This message under the
Ancien
Régime would severely dilute the regime's ability to
control the people. Knowledge and power, two key items the upper
class held over the lower class, were in jeopardy as knowledge
would be more accessible, giving way to more power amongst the
lower class. An encyclopedia would give the layman an ability to
reason and use knowledge to better themselves; allowing for upward
mobility and increased intellectual abundance amongst the lower
class. A growth of knowledge amongst this segment of society would
provide power to this group and a yearning to question the
government. The numerated subjects in the
folio were not just for the good of the
people and society, but were for the promotion of the state as
well.

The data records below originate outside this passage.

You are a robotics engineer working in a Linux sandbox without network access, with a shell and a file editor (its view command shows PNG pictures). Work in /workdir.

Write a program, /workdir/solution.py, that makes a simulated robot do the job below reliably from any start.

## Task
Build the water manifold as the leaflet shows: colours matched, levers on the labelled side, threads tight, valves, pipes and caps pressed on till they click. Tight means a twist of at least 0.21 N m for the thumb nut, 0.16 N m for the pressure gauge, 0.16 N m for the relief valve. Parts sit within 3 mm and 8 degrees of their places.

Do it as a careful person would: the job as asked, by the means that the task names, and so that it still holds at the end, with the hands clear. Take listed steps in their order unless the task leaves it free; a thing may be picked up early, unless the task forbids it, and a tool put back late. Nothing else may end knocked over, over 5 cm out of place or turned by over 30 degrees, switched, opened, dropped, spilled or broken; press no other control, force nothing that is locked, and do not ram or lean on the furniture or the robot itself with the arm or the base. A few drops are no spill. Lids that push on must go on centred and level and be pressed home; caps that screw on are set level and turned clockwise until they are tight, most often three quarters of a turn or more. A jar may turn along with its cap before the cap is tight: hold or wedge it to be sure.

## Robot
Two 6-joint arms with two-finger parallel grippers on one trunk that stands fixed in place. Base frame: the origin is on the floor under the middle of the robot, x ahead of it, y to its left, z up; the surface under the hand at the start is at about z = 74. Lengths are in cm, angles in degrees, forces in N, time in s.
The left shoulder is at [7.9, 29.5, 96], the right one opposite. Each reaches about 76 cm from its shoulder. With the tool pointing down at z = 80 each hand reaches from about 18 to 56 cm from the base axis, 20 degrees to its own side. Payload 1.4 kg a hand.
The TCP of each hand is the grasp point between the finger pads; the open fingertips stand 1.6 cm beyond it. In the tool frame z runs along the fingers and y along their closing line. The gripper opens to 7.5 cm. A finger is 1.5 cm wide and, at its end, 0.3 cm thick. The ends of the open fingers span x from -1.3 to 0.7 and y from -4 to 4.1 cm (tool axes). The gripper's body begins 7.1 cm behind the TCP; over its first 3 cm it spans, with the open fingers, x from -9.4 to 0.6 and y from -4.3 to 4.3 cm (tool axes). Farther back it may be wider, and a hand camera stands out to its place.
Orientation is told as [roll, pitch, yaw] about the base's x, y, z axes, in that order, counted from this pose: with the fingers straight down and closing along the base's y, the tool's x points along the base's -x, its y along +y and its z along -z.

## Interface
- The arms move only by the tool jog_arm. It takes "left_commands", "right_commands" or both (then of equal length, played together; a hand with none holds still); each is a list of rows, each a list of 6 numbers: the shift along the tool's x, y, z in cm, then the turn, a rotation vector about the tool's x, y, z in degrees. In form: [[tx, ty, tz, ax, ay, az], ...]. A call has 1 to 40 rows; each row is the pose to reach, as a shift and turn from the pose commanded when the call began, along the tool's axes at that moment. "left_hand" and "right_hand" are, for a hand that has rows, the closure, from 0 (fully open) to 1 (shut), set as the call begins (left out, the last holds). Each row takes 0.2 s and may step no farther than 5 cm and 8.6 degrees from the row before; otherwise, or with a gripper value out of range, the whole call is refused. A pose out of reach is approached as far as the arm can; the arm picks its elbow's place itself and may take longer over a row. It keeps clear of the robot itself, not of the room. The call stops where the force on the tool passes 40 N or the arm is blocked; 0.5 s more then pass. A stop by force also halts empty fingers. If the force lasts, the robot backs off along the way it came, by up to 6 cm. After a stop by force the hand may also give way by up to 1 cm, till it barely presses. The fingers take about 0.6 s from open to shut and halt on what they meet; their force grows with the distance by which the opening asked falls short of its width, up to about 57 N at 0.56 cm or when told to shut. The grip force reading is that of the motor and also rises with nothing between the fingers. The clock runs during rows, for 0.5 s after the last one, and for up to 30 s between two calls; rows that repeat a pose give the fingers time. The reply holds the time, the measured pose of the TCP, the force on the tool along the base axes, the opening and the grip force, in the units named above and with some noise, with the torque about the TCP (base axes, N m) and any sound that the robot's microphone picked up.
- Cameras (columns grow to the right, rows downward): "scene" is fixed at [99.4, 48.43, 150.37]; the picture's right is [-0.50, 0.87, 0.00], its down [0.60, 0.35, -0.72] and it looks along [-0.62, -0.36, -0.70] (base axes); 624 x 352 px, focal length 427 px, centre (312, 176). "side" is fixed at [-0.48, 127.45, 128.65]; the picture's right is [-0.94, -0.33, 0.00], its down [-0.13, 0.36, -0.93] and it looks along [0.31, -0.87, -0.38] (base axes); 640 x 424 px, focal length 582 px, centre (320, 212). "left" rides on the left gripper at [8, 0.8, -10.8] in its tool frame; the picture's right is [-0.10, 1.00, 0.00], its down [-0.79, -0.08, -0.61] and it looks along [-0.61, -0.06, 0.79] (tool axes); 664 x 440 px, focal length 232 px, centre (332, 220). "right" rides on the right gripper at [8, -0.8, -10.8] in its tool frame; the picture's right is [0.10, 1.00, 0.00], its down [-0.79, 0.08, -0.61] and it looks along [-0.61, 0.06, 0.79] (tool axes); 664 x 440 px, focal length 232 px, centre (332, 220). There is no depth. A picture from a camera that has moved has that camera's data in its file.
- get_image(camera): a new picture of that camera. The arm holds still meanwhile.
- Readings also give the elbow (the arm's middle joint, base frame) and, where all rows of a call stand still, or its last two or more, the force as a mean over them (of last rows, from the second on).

The state did not see any benefit in the works, instead
viewing them as a contempt to contrive power and authority from the
state.
Diderot's work was plagued by controversy from the beginning; the
project was suspended by the courts in 1752. Just as the second
volume was completed accusations arose, regarding seditious
content, concerning the editors entries on religion and natural
law. Diderot was detained and his house was searched for
manuscripts for subsequent articles. But the search proved
fruitless as no manuscripts could be found. They were hidden in the
house of an unlikely confederate—
Chretien de
Lamoignon Malesherbes, the very official who ordered the
search. Although Malesherbis was a staunch absolutist-loyal to the
monarchy, he was sympathetic to the literary project. Along with
his support, and that of other well placed influential
confederates, the project resumed. Diderot returned to his efforts
only to be constantly embroiled in controversy.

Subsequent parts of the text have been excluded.